Hyland and Lexmark continue bidding war for Readsoft

 

Hyland increases offer to SEK55 per share, or approximately $246.4 million, and Lexmark immediately follows with an offer of SEK55.50 per share, or approximately $248 million.

The news was coming fast and furious on Monday, August 4 and Tuesday August 5. It started with this news announcement from Hyland: 

U.S. software firm Hyland raised its bid for peer Readsoft for a second time, valuing the Swedish firm at SEK1.69 billion ($246.4 million) and heating up a bidding war with U.S. printer maker Lexmark.

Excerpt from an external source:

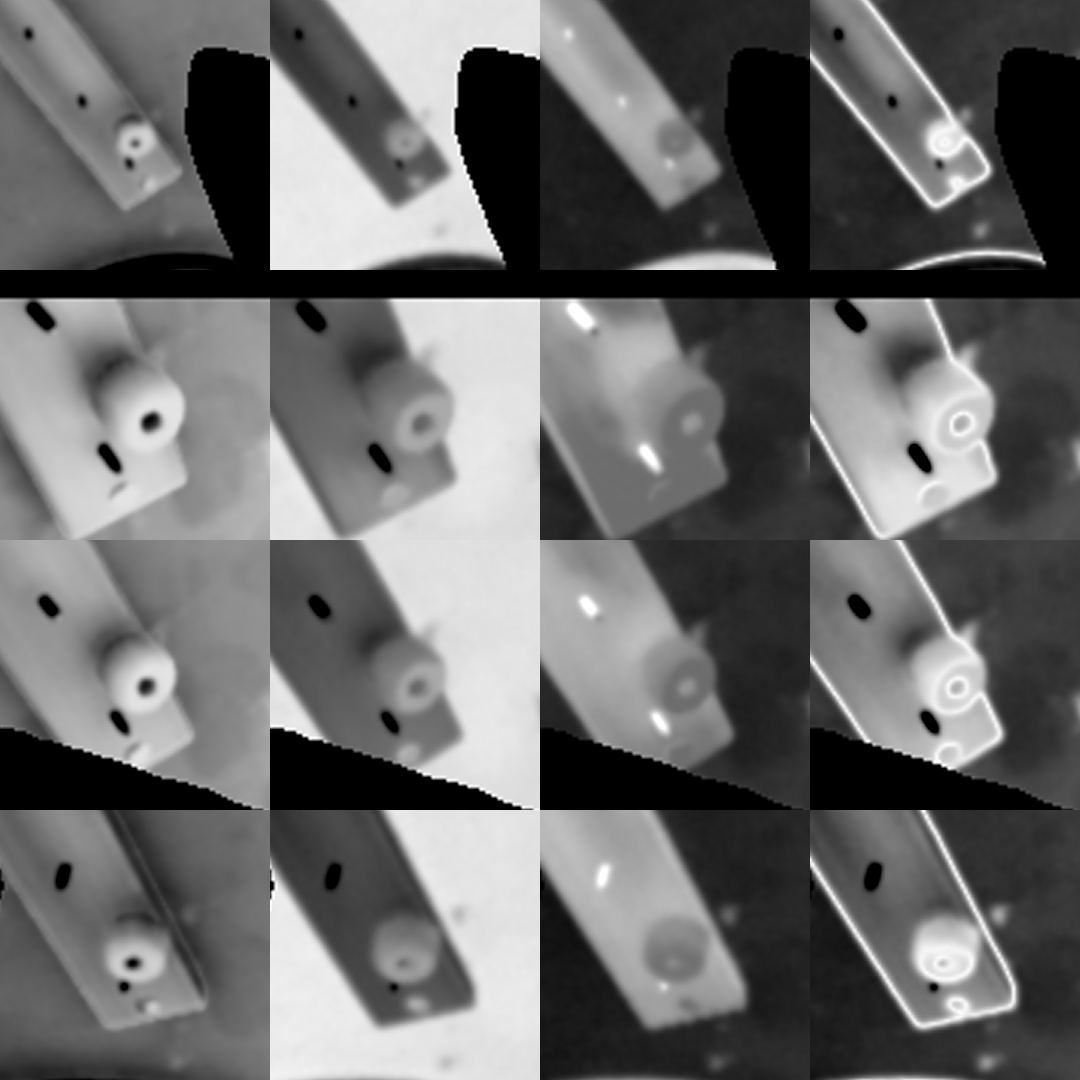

The battle was sparked by an SEK42.05 per share offer by Lexmark in May, which many thought was under pricing ReadSoft.  This was subsequently topped by Hyland Software UK, offering SEK42.86.  Lexmark then raised its offer to SEK43.00 that Hyland again topped at SEK45.00.  Then Lexmark raised its offer to SEK50; we’re now at over SEK55.

Readsoft’s shares rose 9.7% after the news, to SEK56.75 signaling that the market expects the battle to continue. Hyland’s and Lexmark’s latest offer of SEK55 and SEK 55.50 respectively per share represents a premium of nearly 2x the closing price of Readsoft’s shares the day before Lexmark’s first offer and is 37% higher than Lexmark’s first bid.

Currently, Hyland controls about 10.9 percent of all outstanding shares in ReadSoft which was interesting in that Lexmark’s first bid was not valid unless they acquired 90%. 

Lexmark said it made the decision to increase its tender offer price because it continues to believe the combination of ReadSoft with Lexmark’s Perceptive Software is a strong strategic fit and in response to a competitive offer for ReadSoft shares announced on Aug. 4.  We think that Hyland has a powerful reason to buy ReadSoft too and agree with the market that the eventual price will go higher

It appeared in the past that ReadSoft’s board was leaning towards the Lexmark deal. On July 14 the Board of Directors unanimously recommended ReadSoft’s shareholders to accept Lexmark International Technology’s New Offer of SEK 50.00 per share in the Company.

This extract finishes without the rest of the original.